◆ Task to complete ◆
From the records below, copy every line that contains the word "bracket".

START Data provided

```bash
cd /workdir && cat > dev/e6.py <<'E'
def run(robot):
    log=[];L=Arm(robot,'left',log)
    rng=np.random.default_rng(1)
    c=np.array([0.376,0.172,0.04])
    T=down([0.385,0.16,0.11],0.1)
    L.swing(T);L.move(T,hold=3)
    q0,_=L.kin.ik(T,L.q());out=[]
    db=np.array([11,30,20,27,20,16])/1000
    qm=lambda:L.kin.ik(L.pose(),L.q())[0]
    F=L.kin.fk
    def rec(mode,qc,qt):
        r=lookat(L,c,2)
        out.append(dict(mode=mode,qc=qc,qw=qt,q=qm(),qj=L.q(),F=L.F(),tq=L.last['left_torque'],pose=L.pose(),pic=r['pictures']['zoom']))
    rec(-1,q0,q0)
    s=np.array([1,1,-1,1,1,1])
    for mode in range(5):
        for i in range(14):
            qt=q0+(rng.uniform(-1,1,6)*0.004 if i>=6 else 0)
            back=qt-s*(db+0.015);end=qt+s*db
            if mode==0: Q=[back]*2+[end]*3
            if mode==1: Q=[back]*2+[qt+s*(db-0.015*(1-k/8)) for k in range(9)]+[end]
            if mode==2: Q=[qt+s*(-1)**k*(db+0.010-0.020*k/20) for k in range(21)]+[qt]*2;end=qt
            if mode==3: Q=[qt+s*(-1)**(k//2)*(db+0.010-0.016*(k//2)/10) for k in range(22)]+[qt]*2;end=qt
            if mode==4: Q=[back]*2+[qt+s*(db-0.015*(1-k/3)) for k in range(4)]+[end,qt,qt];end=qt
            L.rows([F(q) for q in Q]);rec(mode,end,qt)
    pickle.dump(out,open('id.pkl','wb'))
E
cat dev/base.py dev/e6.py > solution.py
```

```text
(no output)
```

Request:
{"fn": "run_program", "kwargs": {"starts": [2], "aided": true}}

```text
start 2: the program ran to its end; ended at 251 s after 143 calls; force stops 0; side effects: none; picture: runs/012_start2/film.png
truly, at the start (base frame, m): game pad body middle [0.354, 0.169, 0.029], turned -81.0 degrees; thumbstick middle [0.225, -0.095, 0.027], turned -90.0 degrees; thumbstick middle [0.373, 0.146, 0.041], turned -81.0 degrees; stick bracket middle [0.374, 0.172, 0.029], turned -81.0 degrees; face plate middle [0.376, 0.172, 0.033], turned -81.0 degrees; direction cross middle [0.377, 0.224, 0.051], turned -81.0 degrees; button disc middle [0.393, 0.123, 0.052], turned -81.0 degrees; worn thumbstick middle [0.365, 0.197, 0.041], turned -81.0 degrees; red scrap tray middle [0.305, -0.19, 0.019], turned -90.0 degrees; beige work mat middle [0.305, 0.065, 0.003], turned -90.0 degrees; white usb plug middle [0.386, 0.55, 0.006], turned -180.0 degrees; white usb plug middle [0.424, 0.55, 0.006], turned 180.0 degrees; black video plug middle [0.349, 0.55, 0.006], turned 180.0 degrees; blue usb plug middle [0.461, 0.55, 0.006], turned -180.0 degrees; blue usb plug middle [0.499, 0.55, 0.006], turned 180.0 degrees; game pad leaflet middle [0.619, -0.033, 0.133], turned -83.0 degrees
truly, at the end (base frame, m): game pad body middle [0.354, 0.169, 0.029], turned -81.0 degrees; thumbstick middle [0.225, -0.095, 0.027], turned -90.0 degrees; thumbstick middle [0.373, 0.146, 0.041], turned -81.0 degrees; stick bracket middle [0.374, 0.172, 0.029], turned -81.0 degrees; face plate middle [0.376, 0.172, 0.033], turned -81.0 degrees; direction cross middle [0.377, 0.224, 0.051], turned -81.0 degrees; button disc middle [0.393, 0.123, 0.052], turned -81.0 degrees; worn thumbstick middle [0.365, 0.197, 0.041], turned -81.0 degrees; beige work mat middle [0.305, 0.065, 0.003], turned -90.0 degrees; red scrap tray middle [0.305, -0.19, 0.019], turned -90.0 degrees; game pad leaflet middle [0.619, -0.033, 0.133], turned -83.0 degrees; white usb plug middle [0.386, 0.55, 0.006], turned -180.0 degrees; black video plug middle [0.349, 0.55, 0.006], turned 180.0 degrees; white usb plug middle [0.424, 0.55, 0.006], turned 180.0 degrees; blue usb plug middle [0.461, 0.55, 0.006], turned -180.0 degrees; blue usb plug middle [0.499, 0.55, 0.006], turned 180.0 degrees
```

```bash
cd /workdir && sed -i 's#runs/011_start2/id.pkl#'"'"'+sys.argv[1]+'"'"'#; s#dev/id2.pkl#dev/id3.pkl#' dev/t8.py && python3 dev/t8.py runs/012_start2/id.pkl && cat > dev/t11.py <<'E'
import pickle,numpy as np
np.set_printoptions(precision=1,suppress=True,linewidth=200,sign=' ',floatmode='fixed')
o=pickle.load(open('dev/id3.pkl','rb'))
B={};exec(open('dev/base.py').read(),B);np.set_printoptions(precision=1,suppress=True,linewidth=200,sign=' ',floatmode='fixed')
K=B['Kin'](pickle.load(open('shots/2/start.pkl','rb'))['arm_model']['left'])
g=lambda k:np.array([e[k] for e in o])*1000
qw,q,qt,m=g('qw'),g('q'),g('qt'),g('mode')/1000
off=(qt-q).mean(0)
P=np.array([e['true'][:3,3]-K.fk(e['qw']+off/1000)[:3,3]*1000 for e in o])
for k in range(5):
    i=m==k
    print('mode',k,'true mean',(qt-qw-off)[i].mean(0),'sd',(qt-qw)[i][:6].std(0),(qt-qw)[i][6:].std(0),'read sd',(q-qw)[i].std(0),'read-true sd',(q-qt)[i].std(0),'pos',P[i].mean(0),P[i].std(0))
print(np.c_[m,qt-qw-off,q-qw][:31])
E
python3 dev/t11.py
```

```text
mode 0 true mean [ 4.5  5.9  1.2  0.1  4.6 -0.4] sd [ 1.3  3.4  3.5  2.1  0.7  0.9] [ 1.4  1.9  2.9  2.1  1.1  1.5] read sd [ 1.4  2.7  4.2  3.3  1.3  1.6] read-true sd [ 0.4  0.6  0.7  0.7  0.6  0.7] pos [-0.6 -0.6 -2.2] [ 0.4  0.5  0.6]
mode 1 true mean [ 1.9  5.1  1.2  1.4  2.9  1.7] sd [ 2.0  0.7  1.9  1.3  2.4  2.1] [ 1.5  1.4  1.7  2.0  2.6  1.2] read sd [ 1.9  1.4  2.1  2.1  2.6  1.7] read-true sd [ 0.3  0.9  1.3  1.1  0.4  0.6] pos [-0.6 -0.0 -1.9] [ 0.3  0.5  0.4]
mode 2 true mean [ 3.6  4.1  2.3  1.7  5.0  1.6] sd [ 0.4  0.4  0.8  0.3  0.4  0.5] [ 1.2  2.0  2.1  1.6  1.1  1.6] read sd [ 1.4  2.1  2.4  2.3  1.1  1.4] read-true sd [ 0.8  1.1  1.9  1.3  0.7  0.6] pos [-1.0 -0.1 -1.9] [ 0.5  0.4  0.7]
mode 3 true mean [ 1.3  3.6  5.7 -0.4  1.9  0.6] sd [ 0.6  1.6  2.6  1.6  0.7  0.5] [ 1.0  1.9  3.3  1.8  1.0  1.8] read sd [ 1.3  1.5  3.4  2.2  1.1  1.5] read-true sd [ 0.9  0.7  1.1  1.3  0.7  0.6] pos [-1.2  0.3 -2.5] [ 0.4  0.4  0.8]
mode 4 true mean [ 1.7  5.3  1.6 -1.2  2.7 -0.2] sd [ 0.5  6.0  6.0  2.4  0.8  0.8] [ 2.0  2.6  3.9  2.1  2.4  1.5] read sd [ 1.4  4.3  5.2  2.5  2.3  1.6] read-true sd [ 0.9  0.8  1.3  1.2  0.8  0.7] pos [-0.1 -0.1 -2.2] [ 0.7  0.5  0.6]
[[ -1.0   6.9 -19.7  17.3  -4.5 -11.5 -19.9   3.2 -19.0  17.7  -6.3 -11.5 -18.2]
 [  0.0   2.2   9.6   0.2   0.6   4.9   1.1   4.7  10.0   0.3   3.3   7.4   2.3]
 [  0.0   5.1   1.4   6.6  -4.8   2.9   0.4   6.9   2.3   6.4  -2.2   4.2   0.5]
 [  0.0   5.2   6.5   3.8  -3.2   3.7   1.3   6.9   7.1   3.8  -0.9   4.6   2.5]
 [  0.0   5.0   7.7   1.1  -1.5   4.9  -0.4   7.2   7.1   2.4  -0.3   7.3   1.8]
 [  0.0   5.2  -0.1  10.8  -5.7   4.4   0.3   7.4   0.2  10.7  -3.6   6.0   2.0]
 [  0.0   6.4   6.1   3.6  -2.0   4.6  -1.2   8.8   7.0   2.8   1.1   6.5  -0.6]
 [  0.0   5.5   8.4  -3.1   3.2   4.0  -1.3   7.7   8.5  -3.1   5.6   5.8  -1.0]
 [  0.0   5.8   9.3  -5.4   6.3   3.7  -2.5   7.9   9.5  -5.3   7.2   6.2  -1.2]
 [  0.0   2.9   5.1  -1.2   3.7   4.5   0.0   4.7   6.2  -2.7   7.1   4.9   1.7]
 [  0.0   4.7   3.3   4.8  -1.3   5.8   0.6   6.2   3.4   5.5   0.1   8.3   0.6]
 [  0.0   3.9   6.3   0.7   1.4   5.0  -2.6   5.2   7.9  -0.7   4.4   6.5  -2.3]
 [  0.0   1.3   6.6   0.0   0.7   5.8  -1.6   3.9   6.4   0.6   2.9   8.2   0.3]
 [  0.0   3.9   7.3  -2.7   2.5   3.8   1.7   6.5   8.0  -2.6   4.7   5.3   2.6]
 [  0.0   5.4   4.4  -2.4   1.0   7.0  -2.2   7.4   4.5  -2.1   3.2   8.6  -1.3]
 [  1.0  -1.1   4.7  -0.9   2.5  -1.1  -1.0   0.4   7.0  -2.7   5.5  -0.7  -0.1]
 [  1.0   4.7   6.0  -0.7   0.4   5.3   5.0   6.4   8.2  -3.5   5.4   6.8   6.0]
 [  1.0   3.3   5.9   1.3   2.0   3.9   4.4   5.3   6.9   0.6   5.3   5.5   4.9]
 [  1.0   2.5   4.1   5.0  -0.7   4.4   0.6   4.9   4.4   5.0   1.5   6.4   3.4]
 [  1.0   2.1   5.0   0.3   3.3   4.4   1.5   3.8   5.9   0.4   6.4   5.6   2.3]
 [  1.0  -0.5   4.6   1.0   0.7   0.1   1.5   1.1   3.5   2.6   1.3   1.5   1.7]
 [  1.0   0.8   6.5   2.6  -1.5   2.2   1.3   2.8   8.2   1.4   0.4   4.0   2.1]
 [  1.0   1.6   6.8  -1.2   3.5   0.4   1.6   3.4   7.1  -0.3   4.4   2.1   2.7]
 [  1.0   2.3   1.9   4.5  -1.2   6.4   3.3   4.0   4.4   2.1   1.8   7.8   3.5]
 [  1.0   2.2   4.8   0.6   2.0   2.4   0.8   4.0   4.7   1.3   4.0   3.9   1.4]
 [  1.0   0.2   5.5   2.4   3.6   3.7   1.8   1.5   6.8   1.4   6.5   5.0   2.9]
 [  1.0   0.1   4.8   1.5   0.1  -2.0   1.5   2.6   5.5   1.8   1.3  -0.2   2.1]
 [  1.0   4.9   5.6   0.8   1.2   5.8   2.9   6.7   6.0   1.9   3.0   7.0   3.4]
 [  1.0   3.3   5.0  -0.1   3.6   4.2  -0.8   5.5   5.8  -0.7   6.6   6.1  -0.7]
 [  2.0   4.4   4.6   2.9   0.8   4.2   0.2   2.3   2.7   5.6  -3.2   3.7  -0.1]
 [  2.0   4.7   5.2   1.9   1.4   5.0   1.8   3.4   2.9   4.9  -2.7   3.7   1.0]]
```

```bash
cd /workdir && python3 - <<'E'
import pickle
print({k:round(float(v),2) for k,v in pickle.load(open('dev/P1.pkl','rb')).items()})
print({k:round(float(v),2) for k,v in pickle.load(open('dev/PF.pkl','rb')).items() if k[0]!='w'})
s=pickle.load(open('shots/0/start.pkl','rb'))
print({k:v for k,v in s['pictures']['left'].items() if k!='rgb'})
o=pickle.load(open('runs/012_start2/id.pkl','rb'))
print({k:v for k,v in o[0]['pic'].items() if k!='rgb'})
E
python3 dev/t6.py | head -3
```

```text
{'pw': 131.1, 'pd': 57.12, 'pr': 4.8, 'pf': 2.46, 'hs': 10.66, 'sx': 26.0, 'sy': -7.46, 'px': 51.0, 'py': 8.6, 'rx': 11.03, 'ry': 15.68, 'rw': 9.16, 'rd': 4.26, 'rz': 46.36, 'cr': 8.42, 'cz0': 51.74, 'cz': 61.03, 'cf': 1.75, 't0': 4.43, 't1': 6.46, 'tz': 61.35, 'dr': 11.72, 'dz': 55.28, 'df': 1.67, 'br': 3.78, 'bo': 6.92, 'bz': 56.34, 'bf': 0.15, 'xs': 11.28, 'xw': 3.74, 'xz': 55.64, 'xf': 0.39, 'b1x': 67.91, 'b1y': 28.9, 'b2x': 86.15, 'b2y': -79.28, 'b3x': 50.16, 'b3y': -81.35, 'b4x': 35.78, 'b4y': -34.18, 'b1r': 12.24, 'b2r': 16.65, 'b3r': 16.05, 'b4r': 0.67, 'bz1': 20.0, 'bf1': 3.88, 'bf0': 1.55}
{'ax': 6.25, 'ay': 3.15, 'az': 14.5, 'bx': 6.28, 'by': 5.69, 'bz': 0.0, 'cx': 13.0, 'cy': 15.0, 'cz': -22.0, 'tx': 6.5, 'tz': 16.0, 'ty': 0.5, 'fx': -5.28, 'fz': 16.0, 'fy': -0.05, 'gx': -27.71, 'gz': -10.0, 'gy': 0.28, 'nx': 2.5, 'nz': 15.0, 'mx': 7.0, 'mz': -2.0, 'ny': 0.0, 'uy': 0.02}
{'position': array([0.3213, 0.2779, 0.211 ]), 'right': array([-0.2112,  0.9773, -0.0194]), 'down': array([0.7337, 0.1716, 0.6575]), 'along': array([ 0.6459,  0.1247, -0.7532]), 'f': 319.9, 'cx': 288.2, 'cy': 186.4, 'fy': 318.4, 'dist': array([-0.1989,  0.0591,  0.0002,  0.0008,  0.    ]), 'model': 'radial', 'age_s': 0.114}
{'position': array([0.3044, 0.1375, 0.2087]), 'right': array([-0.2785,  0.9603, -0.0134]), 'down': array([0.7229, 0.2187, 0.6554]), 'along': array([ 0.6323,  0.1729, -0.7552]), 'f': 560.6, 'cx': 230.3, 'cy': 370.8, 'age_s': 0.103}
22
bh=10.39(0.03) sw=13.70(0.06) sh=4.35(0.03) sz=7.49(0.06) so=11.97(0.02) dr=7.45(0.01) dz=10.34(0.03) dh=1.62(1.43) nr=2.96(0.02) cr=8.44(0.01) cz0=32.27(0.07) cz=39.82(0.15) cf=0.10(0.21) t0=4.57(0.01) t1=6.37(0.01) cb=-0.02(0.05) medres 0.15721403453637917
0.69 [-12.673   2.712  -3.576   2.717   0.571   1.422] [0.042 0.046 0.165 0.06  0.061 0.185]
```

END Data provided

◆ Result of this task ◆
truly, at the start (base frame, m): game pad body middle [0.354, 0.169, 0.029], turned -81.0 degrees; thumbstick middle [0.225, -0.095, 0.027], turned -90.0 degrees; thumbstick middle [0.373, 0.146, 0.041], turned -81.0 degrees; stick bracket middle [0.374, 0.172, 0.029], turned -81.0 degrees; face plate middle [0.376, 0.172, 0.033], turned -81.0 degrees; direction cross middle [0.377, 0.224, 0.051], turned -81.0 degrees; button disc middle [0.393, 0.123, 0.052], turned -81.0 degrees; worn thumbstick middle [0.365, 0.197, 0.041], turned -81.0 degrees; red scrap tray middle [0.305, -0.19, 0.019], turned -90.0 degrees; beige work mat middle [0.305, 0.065, 0.003], turned -90.0 degrees; white usb plug middle [0.386, 0.55, 0.006], turned -180.0 degrees; white usb plug middle [0.424, 0.55, 0.006], turned 180.0 degrees; black video plug middle [0.349, 0.55, 0.006], turned 180.0 degrees; blue usb plug middle [0.461, 0.55, 0.006], turned -180.0 degrees; blue usb plug middle [0.499, 0.55, 0.006], turned 180.0 degrees; game pad leaflet middle [0.619, -0.033, 0.133], turned -83.0 degrees
truly, at the end (base frame, m): game pad body middle [0.354, 0.169, 0.029], turned -81.0 degrees; thumbstick middle [0.225, -0.095, 0.027], turned -90.0 degrees; thumbstick middle [0.373, 0.146, 0.041], turned -81.0 degrees; stick bracket middle [0.374, 0.172, 0.029], turned -81.0 degrees; face plate middle [0.376, 0.172, 0.033], turned -81.0 degrees; direction cross middle [0.377, 0.224, 0.051], turned -81.0 degrees; button disc middle [0.393, 0.123, 0.052], turned -81.0 degrees; worn thumbstick middle [0.365, 0.197, 0.041], turned -81.0 degrees; beige work mat middle [0.305, 0.065, 0.003], turned -90.0 degrees; red scrap tray middle [0.305, -0.19, 0.019], turned -90.0 degrees; game pad leaflet middle [0.619, -0.033, 0.133], turned -83.0 degrees; white usb plug middle [0.386, 0.55, 0.006], turned -180.0 degrees; black video plug middle [0.349, 0.55, 0.006], turned 180.0 degrees; white usb plug middle [0.424, 0.55, 0.006], turned 180.0 degrees; blue usb plug middle [0.461, 0.55, 0.006], turned -180.0 degrees; blue usb plug middle [0.499, 0.55, 0.006], turned 180.0 degrees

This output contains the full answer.